Friday, May 24, 2024

Supermassive black hole spin measured for the first time

Amazing stuff! Head spinning too! 😊

It appears neither the author of the popular science article nor the researchers actually measured how long one spin takes. Odd?

"... The new method, detailed in a paper published in Nature, involves observations of the “wobbling” stellar material left over from the black hole’s consumption. ...
Analysis showed the black hole spinning at less than 25% the speed of light – relatively slow for a black hole. The new method for measuring black hole spin could help determine the spin rates for hundreds of nearby black holes. ..."

From the abstract:
"An accretion disk formed around a supermassive black hole after it disrupts a star is expected to be initially misaligned with respect to the equatorial plane of the black hole. This misalignment induces relativistic torques (the Lense–Thirring effect) on the disk, causing the disk to precess at early times, whereas at late times the disk aligns with the black hole and precession terminates.
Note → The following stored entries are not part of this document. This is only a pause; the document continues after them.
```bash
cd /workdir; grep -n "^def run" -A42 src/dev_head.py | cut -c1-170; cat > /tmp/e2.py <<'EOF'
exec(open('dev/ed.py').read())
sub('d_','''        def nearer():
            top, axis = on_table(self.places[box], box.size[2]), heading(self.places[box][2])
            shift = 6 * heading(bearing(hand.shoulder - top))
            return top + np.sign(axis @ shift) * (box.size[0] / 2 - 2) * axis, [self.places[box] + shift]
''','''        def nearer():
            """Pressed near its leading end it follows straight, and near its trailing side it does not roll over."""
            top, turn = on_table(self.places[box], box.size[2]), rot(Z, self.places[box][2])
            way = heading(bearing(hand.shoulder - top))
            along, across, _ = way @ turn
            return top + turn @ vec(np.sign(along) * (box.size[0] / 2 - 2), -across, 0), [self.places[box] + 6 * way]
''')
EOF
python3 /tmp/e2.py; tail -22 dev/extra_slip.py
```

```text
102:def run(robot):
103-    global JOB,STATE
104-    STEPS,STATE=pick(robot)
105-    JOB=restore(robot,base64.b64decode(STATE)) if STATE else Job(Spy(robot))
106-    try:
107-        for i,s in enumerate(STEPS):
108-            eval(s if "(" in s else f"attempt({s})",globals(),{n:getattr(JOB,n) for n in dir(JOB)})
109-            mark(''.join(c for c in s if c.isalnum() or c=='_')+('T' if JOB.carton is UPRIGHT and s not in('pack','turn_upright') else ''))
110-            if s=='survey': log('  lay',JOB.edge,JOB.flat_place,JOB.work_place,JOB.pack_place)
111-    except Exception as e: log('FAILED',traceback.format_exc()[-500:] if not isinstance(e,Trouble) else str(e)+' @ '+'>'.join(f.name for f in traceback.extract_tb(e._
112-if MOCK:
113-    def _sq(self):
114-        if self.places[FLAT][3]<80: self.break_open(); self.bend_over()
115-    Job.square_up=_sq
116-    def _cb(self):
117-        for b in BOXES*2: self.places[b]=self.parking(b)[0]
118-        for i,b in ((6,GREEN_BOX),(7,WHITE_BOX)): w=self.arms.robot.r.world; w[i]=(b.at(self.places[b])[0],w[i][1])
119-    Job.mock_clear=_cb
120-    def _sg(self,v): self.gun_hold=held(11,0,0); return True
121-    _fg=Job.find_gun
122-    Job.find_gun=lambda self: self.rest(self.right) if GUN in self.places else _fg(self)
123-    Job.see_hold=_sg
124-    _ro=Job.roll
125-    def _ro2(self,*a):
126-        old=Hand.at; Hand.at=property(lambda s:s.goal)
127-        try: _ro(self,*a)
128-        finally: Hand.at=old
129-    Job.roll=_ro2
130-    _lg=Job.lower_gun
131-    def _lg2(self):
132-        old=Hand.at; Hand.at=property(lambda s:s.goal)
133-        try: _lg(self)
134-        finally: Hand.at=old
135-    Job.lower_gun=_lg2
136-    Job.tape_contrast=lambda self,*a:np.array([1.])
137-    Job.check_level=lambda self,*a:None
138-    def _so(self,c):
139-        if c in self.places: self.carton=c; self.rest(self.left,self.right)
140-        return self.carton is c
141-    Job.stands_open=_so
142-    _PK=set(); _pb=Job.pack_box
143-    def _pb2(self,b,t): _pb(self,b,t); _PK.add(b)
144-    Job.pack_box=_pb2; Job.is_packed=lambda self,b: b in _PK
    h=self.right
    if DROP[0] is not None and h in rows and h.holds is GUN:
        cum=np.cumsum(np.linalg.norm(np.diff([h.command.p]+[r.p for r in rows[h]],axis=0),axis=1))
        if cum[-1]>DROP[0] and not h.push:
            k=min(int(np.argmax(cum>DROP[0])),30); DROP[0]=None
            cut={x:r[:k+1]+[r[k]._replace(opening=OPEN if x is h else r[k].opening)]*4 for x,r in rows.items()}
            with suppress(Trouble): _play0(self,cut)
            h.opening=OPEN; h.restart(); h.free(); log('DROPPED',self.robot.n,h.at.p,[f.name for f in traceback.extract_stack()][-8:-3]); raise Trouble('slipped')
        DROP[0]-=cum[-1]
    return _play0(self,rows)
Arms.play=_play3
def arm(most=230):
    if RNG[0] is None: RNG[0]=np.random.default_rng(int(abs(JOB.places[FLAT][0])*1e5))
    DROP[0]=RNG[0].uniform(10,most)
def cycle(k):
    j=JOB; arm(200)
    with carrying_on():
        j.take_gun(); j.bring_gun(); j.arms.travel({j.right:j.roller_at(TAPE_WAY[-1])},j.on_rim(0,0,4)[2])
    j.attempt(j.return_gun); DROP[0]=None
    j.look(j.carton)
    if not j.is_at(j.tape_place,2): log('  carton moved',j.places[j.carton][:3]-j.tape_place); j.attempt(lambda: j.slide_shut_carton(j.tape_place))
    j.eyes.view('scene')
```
Here we report, using high-cadence X-ray monitoring observations of a tidal disruption event (TDE), the discovery of strong, quasi-periodic X-ray flux and temperature modulations. These X-ray modulations are separated by roughly 15 days and persist for about 130 days during the early phase of the TDE. Lense–Thirring precession of the accretion flow can produce this X-ray variability, but other physical mechanisms, such as the radiation-pressure instability, cannot be ruled out. Assuming typical TDE parameters, that is, a solar-like star with the resulting disk extending at most to the so-called circularization radius, and that the disk precesses as a rigid body, we constrain the disrupting dimensionless spin parameter of the black hole to be 0.05 ≲ ∣a∣ ≲ 0.5."

Supermassive black hole spin measured for the first time


Extended Data Fig. 7: A simplified schematic of a potential model showing Lense-Thirring precession of an inner disk.